Отель «Франсиа». Фотография автора. 1965


Вид из окна гостиницы. Фотография автора. 1965


Конечно, где-то на картинах, картинках, в уже не редких цветных фильмах я видел многоцветный Париж. Но в сознании он оставался непреклонно черно-белым, наш взгляд был настоян на старых фотографиях, а главное, на фильмах, классических и недавних черно-белых кинокартинах – от незабвенного «Под крышами Парижа» до только что виденного фильма «Дьявол и десять заповедей». Черно-белым был и Париж иллюстраций Лелуара, и кинохроники, и знаменитых фотографий Атже, Дуано или Картье-Брессона.

А тут – так все ярко, весело, прозрачно и разноцветно!

Фландрская улица, потом налево мимо ротонды Ля Виллетт, дальше – мой первый в жизни парижский адрес: гостиница «Франсиа», улица Лафайет, 100.

Сколько раз в другие свои приезды – и случайно, и специально – проходил я мимо первого своего парижского пристанища.
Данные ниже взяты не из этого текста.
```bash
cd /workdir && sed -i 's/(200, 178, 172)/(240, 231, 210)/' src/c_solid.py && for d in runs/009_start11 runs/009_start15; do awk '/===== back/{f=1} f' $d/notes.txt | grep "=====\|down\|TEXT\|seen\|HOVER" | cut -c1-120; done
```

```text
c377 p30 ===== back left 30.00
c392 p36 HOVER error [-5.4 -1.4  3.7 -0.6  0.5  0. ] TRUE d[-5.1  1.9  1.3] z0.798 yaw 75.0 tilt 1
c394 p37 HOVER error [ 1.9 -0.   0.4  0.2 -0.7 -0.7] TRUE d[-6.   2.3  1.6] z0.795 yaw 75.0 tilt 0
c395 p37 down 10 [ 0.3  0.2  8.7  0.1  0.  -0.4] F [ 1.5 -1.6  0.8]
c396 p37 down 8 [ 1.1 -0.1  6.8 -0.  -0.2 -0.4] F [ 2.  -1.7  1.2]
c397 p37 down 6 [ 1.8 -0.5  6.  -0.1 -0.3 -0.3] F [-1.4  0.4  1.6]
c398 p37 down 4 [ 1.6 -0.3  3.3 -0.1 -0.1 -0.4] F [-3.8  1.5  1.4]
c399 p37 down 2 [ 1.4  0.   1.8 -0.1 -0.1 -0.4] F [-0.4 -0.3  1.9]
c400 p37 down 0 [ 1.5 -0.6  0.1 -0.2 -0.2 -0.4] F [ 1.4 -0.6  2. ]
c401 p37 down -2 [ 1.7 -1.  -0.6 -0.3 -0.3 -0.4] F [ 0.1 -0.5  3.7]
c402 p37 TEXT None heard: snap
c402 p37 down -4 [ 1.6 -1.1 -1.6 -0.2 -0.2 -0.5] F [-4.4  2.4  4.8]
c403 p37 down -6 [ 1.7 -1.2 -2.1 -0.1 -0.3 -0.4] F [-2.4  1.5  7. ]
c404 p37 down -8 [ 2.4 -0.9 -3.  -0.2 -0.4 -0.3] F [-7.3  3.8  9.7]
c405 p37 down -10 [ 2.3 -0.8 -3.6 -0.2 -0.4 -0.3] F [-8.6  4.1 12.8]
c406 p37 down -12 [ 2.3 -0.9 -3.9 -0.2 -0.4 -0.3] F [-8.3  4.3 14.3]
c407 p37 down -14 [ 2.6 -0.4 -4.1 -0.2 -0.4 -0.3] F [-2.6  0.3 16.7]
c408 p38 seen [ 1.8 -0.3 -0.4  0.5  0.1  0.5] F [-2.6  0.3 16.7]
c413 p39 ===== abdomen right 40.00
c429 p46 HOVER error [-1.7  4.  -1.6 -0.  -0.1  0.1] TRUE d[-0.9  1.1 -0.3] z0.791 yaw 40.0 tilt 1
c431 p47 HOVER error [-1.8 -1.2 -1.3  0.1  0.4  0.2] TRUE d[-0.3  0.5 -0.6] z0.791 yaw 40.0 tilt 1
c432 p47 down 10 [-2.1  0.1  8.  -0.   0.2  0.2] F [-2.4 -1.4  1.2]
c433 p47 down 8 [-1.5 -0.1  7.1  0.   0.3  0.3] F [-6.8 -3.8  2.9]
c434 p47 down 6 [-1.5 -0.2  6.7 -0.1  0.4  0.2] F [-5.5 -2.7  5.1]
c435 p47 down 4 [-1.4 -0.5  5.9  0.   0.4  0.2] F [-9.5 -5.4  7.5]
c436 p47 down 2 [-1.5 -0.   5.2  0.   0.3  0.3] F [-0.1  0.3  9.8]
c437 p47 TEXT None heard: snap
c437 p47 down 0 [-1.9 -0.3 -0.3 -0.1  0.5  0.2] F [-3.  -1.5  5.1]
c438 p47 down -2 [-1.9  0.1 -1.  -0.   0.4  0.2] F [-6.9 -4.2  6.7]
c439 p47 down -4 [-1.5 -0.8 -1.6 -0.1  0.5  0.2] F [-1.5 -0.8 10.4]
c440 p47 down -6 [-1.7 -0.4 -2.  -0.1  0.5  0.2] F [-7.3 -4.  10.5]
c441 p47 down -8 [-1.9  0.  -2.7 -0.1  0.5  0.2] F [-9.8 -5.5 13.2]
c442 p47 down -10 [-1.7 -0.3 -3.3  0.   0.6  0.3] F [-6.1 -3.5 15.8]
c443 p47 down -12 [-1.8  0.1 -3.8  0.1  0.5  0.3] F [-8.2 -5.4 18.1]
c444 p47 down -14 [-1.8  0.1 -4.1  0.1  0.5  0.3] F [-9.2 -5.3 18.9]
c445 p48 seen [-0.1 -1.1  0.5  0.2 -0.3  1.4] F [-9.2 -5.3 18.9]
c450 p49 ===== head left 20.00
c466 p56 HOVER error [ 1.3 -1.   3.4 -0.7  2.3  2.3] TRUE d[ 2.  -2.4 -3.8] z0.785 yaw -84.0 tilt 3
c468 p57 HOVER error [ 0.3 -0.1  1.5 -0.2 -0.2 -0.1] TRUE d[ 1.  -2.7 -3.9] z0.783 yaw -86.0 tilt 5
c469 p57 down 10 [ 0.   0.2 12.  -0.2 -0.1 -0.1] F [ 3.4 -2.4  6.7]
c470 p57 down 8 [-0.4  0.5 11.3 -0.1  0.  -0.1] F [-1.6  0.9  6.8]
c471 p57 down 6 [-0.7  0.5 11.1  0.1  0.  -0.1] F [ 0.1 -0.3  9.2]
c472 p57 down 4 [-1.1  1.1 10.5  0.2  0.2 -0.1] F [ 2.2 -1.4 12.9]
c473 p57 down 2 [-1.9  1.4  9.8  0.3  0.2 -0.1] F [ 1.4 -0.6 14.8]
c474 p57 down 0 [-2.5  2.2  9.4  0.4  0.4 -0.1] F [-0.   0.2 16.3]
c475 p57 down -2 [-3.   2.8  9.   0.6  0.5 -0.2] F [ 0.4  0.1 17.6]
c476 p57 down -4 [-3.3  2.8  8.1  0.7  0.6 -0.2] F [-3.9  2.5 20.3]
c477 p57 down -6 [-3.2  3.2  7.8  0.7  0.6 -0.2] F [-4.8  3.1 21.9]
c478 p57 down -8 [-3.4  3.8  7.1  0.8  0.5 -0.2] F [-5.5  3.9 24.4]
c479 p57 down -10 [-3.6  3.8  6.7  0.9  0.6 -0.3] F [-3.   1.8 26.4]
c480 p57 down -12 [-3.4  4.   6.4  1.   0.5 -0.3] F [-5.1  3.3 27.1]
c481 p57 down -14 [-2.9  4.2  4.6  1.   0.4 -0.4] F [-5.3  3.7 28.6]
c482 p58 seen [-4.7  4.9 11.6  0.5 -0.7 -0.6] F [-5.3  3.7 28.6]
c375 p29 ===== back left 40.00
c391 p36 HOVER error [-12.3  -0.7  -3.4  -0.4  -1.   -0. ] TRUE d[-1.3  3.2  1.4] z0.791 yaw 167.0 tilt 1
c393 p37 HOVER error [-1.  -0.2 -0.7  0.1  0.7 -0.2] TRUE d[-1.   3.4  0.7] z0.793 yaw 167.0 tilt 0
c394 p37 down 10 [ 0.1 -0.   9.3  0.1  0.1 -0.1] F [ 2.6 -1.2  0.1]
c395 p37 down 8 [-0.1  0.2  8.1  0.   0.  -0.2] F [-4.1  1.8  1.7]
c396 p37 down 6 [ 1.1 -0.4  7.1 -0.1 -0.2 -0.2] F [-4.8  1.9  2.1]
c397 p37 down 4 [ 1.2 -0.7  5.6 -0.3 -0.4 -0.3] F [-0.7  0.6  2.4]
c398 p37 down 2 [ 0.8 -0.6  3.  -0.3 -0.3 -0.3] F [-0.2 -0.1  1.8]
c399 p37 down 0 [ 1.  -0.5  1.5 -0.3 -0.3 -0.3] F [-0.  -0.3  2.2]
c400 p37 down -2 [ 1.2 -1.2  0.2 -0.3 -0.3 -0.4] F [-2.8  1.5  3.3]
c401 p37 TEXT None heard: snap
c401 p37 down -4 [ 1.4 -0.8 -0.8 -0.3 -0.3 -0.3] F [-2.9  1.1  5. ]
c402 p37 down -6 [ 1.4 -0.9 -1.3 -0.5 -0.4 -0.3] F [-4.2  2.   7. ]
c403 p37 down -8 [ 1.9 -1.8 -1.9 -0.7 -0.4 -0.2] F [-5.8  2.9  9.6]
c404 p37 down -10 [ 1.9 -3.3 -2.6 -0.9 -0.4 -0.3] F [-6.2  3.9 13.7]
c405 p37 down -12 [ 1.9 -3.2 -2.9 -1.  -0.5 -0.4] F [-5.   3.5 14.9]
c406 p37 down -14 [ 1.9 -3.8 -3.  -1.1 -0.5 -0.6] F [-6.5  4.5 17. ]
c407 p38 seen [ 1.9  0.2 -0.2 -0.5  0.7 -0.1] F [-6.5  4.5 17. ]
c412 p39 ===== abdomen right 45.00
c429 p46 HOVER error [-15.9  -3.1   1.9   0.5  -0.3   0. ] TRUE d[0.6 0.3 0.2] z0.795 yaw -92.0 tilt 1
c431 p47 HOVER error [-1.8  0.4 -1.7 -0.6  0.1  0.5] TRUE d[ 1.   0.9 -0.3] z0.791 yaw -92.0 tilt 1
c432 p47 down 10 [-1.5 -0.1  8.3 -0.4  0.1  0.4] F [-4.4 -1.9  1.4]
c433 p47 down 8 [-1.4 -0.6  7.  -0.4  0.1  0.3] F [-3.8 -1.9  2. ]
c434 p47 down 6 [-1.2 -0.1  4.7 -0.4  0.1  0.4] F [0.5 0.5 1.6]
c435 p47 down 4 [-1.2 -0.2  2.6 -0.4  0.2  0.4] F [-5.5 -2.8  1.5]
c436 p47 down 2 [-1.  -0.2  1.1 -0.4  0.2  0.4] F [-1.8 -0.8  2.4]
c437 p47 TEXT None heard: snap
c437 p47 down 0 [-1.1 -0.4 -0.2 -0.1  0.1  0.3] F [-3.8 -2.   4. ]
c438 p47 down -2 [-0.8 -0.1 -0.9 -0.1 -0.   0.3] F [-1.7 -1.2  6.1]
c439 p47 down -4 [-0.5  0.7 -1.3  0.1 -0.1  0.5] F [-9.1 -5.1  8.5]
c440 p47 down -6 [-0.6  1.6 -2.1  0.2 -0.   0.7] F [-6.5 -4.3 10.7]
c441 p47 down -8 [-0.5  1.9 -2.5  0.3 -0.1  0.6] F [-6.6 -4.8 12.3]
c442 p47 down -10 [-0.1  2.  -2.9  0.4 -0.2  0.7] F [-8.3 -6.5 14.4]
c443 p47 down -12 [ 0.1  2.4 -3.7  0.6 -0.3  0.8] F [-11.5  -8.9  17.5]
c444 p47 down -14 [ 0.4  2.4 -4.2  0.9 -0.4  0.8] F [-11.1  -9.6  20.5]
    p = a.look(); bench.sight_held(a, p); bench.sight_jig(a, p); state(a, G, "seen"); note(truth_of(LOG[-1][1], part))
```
Уже в 1972 году гостиницы там не было, какие-то учреждения, и все же, глядя на это высокое здание в гимаровском стиле на углу улицы Шаброль, я чувствую, как перехватывает дыхание, словно не прошло с тех пор более полувека. Но долго еще оставалась та же «Parfumerie» рядом с гостиницей, откуда и тогда тек извечный парижский аромат – горький и надменно-праздничный, и время тогда замерло в этом еще чуть провинциальном уголке Парижа близ Гар-дю-Нор.

В вестибюле непривычные тогда лакированной своей яркостью проспекты и – какое искушение – диапозитивы «ФолиБержер» – стриптиз! Бледные, усталые, но старательно улыбающиеся мальчики таскали чемоданы (сейчас это осталось только в очень дорогих отелях). А наша гостиница, что и говорить, была плохонькая. Впрочем, тогда я, давний обитатель коммуналки, не был озабочен отсутствием душа и наличием вместо него мало необходимого биде. Когда я вошел в комнату номер 705 (которую делил с литовцем Ионасом Шважасом), в окно сразу же вплыло, словно точный макет самого себя, нелепое и вместе грациозное, такое знакомое, такое пронзительно парижское здание Сакре-Кёр. И вплыл откуда-то колокольный звон, и я поверил наконец, что Париж есть, что я – приехал сюда.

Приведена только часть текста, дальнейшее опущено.